阿依ダニシ:筑波大学応用理工学類B3の阿依ダニシです。本研究では機体の設計、搭載機器開発および得られたデータの解析を担当しています。B1のころから火星探査に関する研究を行っており、3回ほど国際学会に参加しました。これらの学会参加を通して火星探査におけるUAVの可能性を見出し、現在研究火星探査UAVの研究を行っています。

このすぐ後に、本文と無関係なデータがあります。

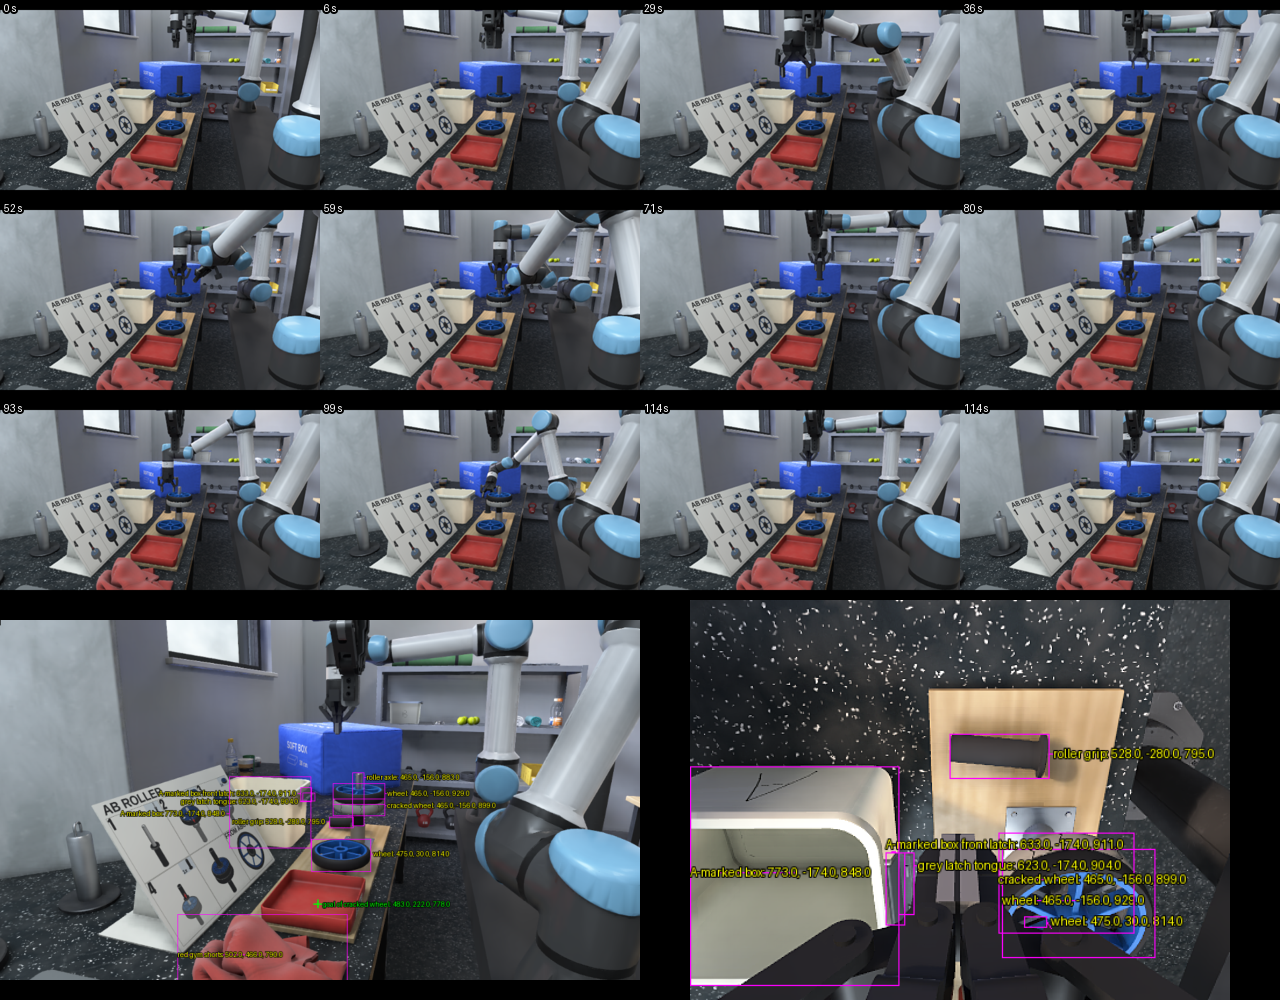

堀井樹:筑波大学工学システム学類B3の堀井樹です。本研究では主に機体の設計・製作・運用を担当しています。もともと、UAVに関する研究を行っていて、本研究以外にもUAVの新たな構造や活用法を提案するような研究を行っています。

Project timeline

Date Plans
2021年1月 月額支援型クラウドファンディング開始
2021年2-3月 Transactions of JSASS(国際論文集)に論文を投稿(予定)
2021年5月 第65回宇宙科学技術連合講演会へ公演申し込み(予定)
2021年5月下旬-6月 AIAA SciTech Forum 2022へabstract提出
2021年7-8月 AIAA Journal に論文を投稿(予定)
2021年8月 AIAA SciTech Forum 2022 に向け論文投稿(予定)
2021年9月 火星砂漠研究基地(MDRS)に日本からのクルーとして2週間滞在し、開発したヘリなどの実証実験を行う(確定)
2021年11月 第65回宇宙科学技術連合講演会にて学会発表(予定)
2022年 AIAA Scitech 2022にて学会発表予定

上記がメインで論文投稿および学会発表を行うものです。その他にも共著での論文提出、講演会の参加などの可能性があります。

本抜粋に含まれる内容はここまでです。